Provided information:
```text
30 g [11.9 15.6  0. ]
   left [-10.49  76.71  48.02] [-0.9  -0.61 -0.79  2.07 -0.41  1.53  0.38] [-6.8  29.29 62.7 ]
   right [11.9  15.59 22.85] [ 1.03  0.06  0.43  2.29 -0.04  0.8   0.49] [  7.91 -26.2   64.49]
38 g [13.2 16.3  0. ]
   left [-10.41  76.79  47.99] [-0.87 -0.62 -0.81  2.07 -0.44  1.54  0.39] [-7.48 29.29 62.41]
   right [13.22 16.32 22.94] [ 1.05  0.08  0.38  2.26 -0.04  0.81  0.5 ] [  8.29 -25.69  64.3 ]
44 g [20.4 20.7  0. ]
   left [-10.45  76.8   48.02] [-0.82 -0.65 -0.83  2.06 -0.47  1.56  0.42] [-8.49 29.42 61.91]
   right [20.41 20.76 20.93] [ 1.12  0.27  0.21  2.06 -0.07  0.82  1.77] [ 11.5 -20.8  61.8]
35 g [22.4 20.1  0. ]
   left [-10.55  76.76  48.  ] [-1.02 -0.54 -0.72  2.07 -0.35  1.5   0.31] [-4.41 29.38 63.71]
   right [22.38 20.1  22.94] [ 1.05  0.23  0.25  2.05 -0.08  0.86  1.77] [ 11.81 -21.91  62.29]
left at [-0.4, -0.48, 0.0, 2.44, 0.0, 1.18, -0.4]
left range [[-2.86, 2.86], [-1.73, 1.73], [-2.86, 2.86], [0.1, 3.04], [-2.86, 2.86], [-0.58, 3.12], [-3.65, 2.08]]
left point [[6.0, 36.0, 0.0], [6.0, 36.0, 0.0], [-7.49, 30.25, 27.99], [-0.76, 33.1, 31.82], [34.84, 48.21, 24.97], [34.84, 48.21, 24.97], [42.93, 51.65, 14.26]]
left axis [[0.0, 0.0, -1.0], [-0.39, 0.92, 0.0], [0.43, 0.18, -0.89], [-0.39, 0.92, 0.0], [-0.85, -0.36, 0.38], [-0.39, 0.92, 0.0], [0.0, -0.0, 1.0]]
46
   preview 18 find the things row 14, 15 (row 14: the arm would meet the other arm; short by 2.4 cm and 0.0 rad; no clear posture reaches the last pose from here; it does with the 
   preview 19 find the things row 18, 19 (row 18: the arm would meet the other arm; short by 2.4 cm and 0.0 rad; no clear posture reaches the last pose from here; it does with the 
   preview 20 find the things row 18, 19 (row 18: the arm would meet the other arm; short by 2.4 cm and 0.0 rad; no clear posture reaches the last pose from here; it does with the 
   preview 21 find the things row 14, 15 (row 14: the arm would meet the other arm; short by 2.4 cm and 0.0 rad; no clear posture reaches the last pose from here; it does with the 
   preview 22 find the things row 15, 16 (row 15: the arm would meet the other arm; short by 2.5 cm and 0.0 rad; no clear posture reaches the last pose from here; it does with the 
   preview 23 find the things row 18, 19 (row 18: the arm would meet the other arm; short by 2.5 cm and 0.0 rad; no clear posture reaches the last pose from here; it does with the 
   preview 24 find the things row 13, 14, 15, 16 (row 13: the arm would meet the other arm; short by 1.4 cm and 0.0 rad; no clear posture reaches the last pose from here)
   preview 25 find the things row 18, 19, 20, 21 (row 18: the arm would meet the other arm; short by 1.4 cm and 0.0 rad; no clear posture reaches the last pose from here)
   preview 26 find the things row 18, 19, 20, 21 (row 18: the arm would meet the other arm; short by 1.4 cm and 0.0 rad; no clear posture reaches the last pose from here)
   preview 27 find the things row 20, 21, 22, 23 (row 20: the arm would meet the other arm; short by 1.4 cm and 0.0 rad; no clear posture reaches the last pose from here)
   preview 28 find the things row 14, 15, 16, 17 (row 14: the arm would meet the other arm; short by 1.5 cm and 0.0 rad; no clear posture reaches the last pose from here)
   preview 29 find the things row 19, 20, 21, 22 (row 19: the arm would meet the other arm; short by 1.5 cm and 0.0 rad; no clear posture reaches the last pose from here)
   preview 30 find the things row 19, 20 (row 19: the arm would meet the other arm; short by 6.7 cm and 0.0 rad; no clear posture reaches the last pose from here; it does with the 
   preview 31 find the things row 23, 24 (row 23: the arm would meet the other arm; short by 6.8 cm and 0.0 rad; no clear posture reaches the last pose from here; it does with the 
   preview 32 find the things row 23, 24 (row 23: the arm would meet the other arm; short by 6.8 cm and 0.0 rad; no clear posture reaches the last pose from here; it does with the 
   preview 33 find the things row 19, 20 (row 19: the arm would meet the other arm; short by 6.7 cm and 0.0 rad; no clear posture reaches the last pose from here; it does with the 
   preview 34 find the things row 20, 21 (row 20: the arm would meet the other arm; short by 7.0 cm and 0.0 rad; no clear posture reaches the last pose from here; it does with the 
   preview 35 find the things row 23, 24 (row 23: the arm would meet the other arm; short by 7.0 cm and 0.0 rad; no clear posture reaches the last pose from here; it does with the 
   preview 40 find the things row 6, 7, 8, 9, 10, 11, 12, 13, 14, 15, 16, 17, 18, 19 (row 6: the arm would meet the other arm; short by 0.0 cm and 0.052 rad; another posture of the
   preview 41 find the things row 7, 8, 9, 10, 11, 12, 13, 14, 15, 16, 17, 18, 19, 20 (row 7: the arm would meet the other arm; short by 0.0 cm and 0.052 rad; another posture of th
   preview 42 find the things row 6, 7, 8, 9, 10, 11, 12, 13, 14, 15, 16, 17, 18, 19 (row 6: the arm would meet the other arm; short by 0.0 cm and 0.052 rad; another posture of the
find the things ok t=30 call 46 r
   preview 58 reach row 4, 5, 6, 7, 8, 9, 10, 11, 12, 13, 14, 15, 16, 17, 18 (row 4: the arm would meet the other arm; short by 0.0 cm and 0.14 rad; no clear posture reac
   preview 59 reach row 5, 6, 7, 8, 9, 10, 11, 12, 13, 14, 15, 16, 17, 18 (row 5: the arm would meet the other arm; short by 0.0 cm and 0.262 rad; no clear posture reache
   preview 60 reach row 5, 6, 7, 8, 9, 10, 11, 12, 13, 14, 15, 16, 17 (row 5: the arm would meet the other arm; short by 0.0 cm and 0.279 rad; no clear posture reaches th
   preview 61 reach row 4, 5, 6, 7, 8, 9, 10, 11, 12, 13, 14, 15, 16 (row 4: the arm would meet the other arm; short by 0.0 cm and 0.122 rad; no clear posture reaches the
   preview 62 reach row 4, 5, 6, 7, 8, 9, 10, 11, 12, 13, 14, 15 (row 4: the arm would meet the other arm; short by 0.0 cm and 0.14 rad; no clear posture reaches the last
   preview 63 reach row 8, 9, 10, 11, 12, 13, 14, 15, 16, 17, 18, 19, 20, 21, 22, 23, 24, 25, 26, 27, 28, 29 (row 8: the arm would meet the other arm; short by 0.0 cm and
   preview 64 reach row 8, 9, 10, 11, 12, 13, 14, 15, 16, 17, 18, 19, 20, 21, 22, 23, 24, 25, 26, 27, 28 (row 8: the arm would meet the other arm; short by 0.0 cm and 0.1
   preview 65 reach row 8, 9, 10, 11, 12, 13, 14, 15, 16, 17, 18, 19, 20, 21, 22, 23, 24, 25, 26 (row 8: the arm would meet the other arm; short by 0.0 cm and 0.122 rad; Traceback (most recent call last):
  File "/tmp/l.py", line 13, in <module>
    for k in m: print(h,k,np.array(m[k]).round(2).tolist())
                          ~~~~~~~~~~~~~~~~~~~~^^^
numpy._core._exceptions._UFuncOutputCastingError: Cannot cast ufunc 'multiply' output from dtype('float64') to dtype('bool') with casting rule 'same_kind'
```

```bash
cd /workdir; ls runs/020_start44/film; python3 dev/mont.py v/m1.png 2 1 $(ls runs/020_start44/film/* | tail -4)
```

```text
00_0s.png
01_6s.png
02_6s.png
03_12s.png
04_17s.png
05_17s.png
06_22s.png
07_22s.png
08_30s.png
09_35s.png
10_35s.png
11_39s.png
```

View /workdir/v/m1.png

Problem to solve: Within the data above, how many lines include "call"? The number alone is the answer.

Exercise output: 2